2. Якоб Ковальски
13 мая 2024 г. в 17:00
Якоб навсегда запомнил Персиваля Грейвса как человека, который неловко стоял посреди его пекарни, окруженный печеньями-нюхлерами и пирожными в виде окками.
Были и другие воспоминания, но их у него отняли. И это все равно был не он — так сказала Куинни, устроившись рядом с ним на диване однажды вечером. Ньют рассмеялся, и этот мягкий, теплый звук приятно отдался в ушах Якоба, как бабушкин напев.
Теперь у него в груди, в том уголке, который раньше принадлежал Ньюту, осталась только глубокая, ноющая боль. Мистеру Грейвсу, должно быть, в сто раз хуже, именно эта мысль вертелась у него в голове, когда Якоб спустился в три часа ночи за стаканом воды и обнаружил его, стоящего в окутанной тенями гостиной.
— Мистер Грейвс?
— Мистер Ковальски, — раздался в ответ холодный, невыразительный рокот.
Якоб вспомнил, как всего две ночи назад Куинни прошептала ему об ужасе, потрясении, охватившем МАКУСА и весь американский волшебный мир. Теперь он кожей ощущал тишину, царившую вокруг них, такую же густую и зловещую, как белое покрывало тумана. Они были одни — и всего в четырех шагах от него стоял очень могущественный волшебник.
И убийца, как говорили.
Якоб сглотнул. Он понял, что боится… Но, как ни странно, не настолько.
— Вы ранены? — спросил он вместо этого, покосившись на темное пятно на белой рубашке мистера Грейвса, прямо под воротником.
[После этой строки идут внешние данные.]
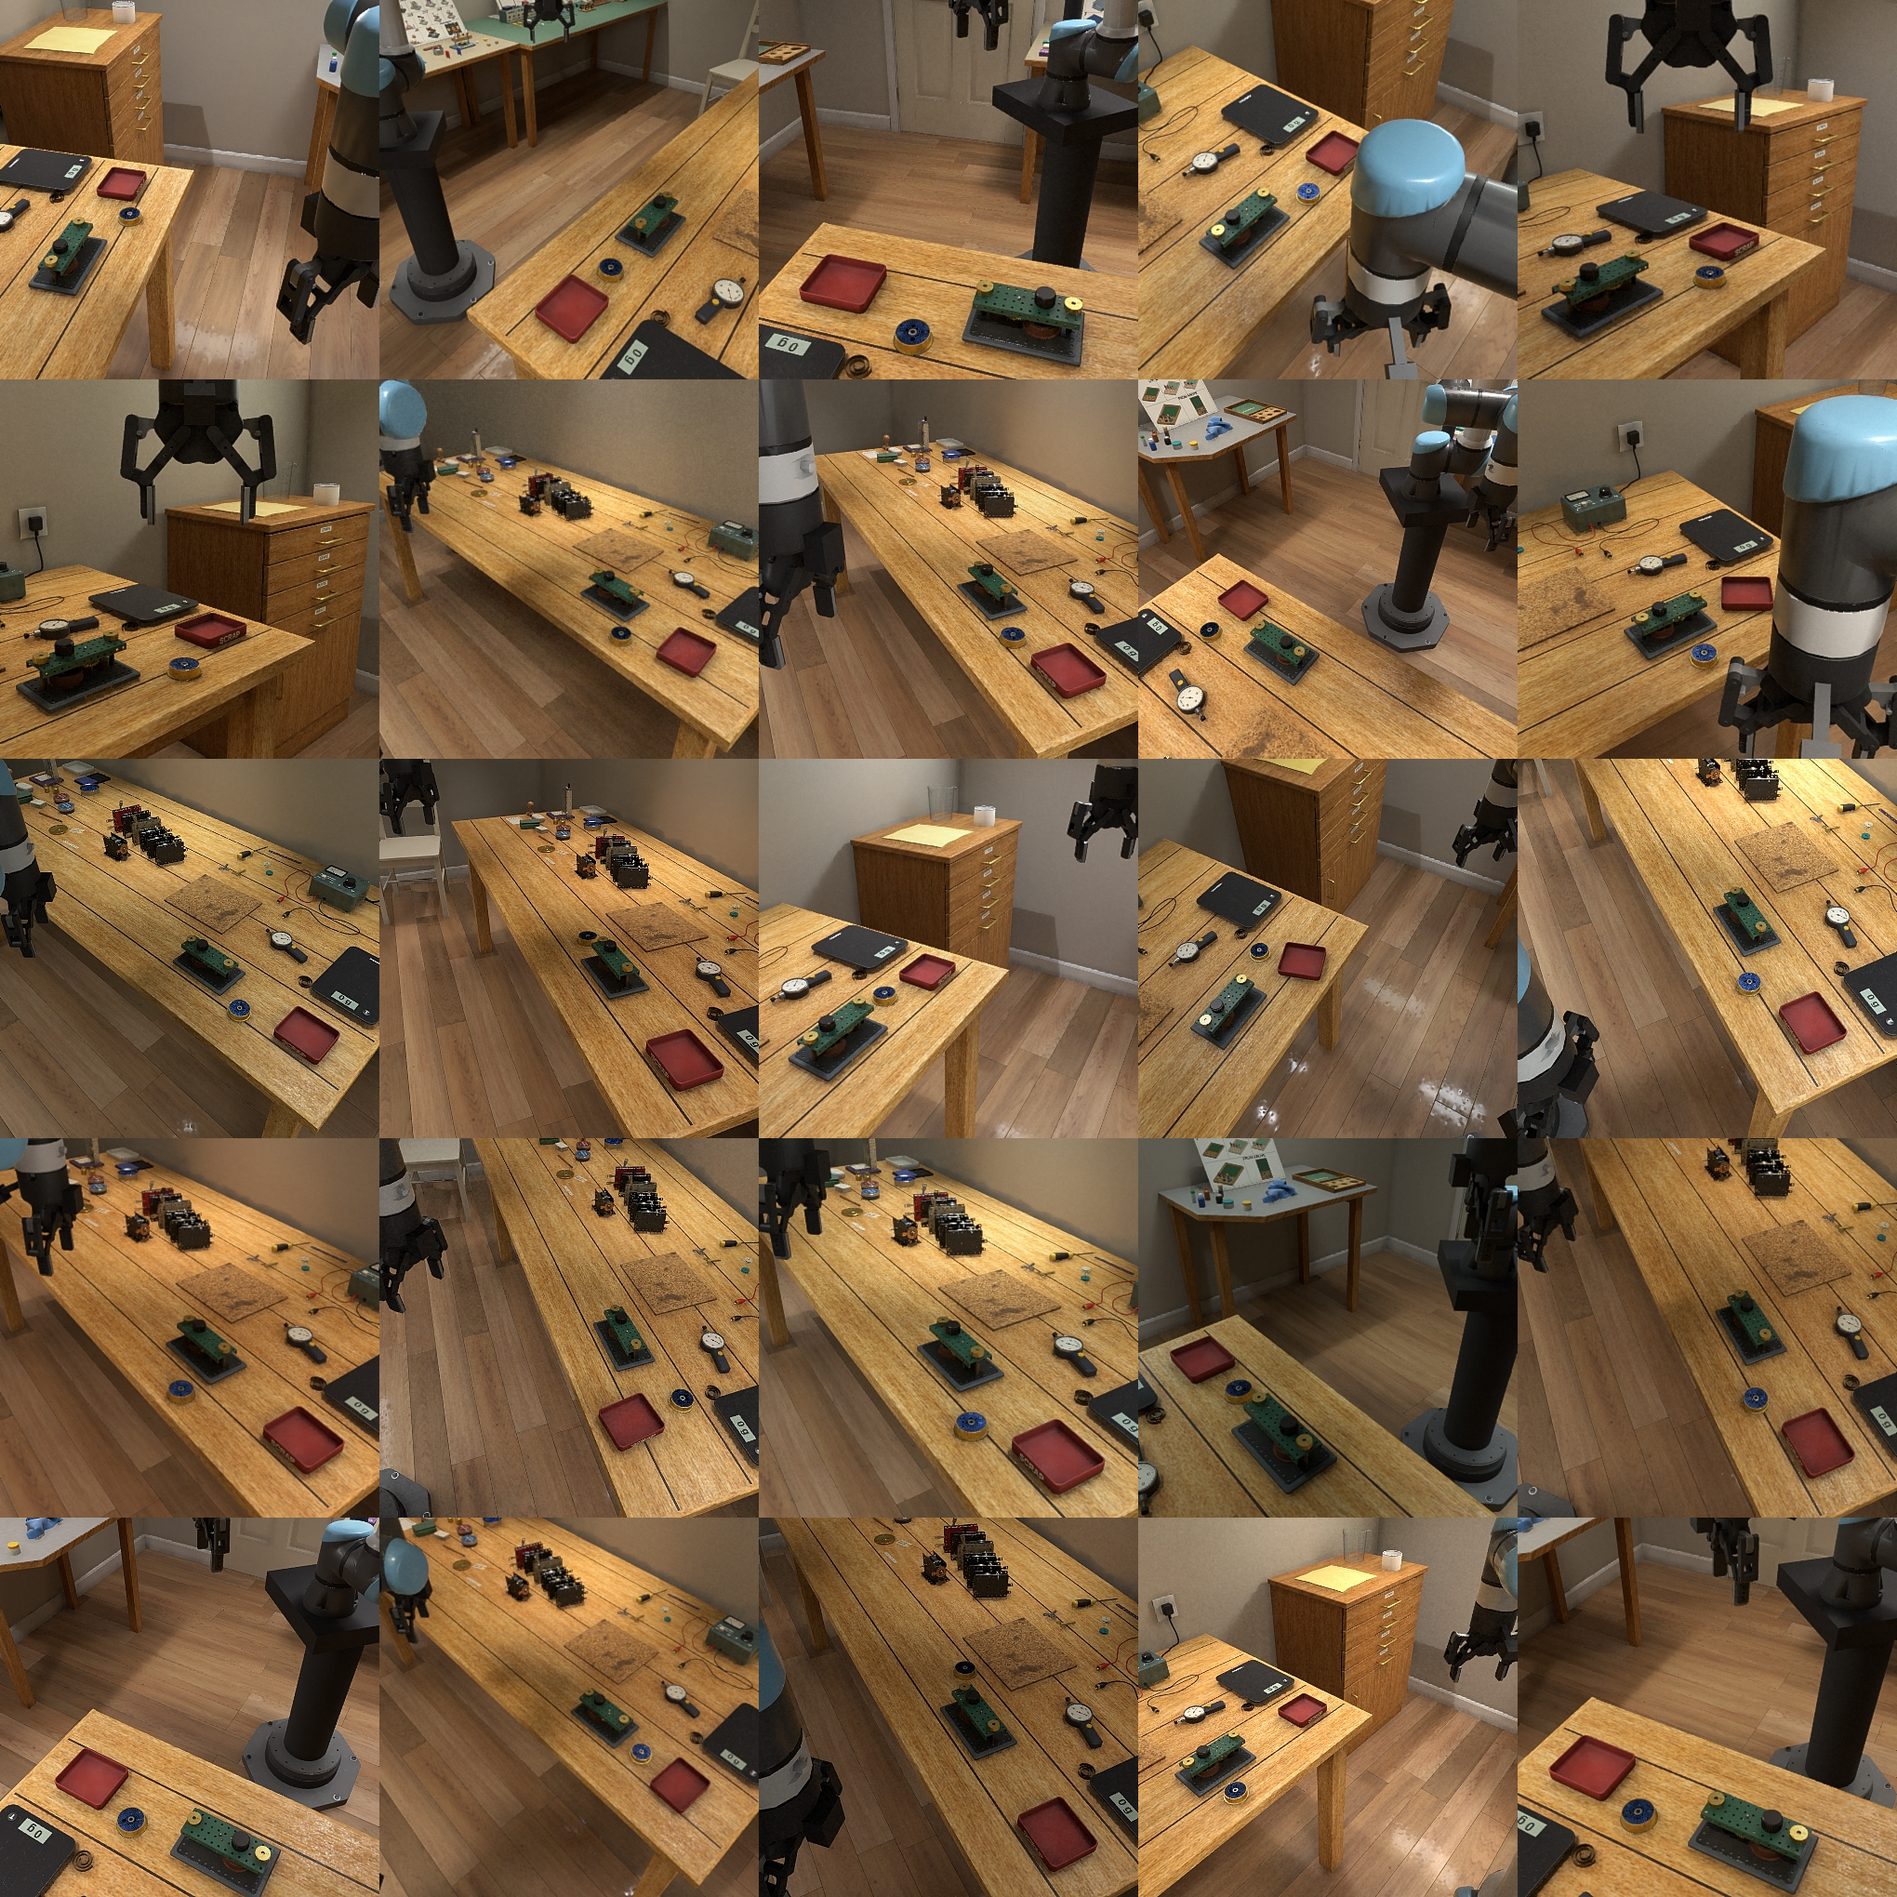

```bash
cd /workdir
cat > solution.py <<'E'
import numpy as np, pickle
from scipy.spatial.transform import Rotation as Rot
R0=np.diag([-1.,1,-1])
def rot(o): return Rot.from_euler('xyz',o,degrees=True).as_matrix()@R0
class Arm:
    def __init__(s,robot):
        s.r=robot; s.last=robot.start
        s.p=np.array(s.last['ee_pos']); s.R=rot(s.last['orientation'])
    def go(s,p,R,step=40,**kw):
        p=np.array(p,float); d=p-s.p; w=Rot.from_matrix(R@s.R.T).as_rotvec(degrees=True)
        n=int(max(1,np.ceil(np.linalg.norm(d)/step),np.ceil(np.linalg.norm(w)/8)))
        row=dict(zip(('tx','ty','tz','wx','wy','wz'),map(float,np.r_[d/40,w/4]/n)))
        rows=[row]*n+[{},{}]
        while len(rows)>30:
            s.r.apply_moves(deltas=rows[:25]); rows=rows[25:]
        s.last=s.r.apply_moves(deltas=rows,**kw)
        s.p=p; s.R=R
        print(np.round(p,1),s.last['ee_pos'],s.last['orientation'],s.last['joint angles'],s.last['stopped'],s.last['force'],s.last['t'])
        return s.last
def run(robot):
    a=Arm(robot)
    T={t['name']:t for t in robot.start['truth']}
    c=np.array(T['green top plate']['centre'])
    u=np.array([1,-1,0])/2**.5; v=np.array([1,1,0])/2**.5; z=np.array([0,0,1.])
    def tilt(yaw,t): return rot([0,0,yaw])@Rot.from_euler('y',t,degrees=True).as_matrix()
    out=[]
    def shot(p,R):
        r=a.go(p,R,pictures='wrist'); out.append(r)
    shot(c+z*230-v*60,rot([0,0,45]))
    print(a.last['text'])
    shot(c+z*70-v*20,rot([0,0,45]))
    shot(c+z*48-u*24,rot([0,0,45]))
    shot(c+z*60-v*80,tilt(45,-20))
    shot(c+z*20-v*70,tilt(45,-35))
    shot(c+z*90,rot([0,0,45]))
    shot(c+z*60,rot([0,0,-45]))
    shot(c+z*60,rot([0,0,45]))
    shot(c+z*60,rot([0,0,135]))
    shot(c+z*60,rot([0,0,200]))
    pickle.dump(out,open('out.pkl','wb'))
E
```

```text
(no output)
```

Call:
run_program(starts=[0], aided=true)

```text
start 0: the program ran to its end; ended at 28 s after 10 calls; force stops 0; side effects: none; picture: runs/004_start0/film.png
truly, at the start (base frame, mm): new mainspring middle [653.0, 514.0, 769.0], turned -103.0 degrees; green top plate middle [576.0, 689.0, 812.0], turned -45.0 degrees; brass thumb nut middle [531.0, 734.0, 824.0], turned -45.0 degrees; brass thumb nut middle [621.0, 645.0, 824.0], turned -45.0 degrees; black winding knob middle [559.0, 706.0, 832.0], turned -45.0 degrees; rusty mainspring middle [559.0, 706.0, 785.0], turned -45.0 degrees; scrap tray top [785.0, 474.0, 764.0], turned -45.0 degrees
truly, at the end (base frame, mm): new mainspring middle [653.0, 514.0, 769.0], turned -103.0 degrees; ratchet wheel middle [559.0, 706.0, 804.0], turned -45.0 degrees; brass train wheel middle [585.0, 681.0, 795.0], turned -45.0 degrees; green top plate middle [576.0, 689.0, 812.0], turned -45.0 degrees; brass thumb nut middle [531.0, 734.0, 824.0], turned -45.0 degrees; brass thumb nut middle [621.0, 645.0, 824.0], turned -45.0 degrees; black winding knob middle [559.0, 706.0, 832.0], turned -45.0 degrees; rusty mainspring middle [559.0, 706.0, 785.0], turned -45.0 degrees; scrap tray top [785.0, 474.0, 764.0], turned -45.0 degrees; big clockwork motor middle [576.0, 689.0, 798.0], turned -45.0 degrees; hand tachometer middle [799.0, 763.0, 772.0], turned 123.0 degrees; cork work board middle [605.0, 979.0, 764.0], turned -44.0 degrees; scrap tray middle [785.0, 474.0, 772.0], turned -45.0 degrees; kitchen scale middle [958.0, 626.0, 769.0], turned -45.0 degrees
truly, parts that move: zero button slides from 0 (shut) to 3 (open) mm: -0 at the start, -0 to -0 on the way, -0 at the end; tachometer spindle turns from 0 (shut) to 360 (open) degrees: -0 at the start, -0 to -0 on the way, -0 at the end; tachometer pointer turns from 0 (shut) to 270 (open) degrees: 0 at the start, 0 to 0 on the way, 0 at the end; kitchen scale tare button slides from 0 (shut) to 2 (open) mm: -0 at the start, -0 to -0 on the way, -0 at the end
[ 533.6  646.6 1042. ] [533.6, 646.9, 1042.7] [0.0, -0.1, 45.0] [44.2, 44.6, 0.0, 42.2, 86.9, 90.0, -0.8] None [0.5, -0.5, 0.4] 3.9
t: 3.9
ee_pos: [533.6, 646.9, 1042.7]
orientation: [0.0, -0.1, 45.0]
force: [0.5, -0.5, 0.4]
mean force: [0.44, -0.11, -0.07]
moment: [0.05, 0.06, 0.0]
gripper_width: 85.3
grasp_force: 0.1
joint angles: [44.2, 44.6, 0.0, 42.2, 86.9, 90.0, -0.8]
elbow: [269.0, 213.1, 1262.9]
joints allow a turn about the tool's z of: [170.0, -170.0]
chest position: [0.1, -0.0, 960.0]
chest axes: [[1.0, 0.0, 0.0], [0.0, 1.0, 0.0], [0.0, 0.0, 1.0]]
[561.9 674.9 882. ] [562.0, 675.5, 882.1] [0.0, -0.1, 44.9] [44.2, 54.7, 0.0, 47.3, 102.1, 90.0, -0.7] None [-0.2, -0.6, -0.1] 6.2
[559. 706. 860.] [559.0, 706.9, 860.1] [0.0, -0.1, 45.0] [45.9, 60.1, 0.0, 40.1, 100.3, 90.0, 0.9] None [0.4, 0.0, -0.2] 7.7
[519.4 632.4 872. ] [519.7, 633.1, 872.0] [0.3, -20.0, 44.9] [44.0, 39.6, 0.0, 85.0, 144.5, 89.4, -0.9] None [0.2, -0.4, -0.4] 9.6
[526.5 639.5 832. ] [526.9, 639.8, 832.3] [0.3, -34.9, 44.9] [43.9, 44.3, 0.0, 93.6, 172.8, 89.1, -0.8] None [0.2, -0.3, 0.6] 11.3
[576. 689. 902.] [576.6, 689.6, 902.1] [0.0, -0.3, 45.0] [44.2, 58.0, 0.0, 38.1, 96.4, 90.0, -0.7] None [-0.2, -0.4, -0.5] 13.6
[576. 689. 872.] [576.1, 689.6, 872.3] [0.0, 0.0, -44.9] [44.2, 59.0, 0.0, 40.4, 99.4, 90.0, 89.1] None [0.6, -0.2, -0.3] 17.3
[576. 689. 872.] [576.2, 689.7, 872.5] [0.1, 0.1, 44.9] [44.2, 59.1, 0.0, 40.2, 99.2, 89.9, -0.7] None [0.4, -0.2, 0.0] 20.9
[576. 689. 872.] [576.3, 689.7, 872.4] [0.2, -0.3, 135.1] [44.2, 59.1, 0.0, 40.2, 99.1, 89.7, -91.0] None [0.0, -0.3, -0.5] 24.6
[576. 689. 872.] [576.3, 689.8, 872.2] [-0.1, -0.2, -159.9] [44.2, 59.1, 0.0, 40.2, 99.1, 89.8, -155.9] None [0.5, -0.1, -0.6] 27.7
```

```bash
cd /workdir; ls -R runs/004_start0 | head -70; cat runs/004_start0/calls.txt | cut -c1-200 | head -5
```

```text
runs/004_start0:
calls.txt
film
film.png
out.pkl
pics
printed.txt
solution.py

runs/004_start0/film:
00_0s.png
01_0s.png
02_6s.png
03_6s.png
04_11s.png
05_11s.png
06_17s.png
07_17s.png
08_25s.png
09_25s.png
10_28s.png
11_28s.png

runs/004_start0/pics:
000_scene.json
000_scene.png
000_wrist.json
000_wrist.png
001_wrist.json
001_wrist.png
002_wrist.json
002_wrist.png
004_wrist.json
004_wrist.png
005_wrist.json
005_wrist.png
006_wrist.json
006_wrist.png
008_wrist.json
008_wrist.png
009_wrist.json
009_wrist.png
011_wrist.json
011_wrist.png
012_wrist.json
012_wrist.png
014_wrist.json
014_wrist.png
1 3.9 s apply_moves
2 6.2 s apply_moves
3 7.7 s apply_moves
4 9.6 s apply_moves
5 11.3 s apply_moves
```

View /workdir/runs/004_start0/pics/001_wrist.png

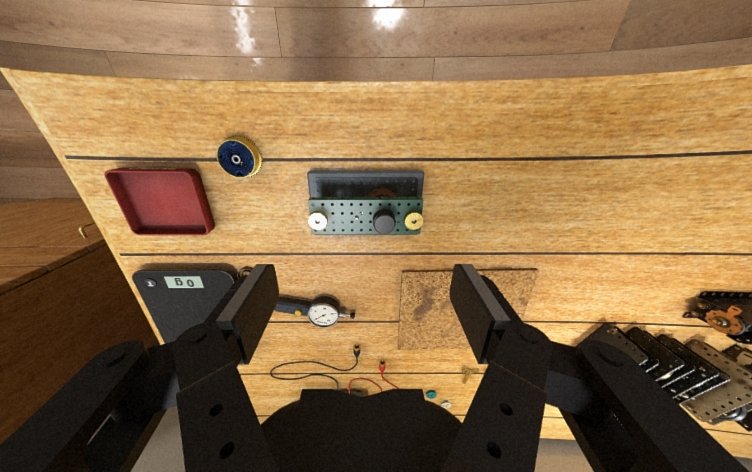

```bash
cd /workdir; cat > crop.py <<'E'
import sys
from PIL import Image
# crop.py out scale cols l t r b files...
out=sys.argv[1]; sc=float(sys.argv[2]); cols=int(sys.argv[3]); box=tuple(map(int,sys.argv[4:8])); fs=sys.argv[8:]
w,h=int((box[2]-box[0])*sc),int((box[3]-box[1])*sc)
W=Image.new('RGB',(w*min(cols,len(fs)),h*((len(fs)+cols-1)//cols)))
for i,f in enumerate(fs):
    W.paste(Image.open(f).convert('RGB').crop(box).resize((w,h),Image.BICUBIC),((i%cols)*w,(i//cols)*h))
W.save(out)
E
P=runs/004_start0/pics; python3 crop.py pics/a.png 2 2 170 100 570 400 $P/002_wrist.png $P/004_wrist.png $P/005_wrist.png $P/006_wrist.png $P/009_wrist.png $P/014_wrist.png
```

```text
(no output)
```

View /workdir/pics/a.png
— Нет, — последовал короткий, почти грубый ответ. — Он хотел, чтобы они были у вас.
Мистер Грейвс взмахнул рукой, и на кофейный столик посыпались свитки пергамента и пачки бумаг. Якоб уставился на них, не зная, что делать, пока со щелчком, будто ключом открыли запертый сундук, этот почерк не всплыл у него в памяти.
Это были рукописи. Рукописи Ньюта.
Скорбь вновь нахлынула на него мощной волной, грозящей смыть его прочь. Якоб сморгнул горячие слезы, изо всех сил стараясь, чтобы голос звучал ровно:
— Они слишком ценные, я не могу их принять.
— Тогда сожгите, — безжалостно сказал мистер Грейвс. — Они ваши, поступайте с ними так, как сочтете нужным.
— Но…
— Доброй ночи, мистер Ковальски.
— Мистер Грейвс.
Позже Якоб будет гадать, что заставило его сделать шаг вперед, не дать этому человеку и его леденящей душу магии уйти.
— Я как раз вчера испек кое-какие пирожные. Не хотите попробовать?
Дожидаться ответа Якоб не стал и сразу же направился на кухню, чтобы приготовить упаковочную коробку. Дрожащими руками он складывал круассаны, вишневые тарталетки и яблочные пироги, испеченные в форме зверей, увидеть которых можно только во сне. Но Якоб — солдат, был солдатом когда-то. Он ходил по полю боя, усеянному безымянными трупами. Он слышал смерть, видел смерть, прикасался к смерти. Он сидел на корточках рядом со своими товарищами, лежащими глубоко в гниющей земле, и смотрел, как они умирают. Он никогда не смог бы не узнать человека, идущего навстречу своей смерти, у которого только решимость — его самая толстая броня и самое сильное оружие.
Самое меньшее, что он может сделать, с тоской подумал Якоб, это позаботиться о том, чтобы у мистера Грейвса была хоть какая-то еда.
— Надеюсь, они вам понравятся, — сказал он, глядя в изможденное лицо и мертвые глаза. С магией или без, утрата наносит одинаково сильный удар.
Якоб ждал, тишина все еще звенела у него в ушах, пока мистер Грейвс не взял коробку из его рук.
— Пушишки, — тихо произнес тот, словно делясь секретом. — Он говорил, что они вам понравятся. Могут стать идеей для нового рецепта.
Якобу потребовалось некоторое время, чтобы справиться с комком в горле.
— Я внимательно все прочитаю. Спасибо. За то, что принесли рукописи.
Последовал легкий, почти незаметный кивок, прежде чем мистер Грейвс растворился в клубах дыма, держа коробку с выпечкой на сгибе локтя.
Это был последний раз, когда Якоб его видел.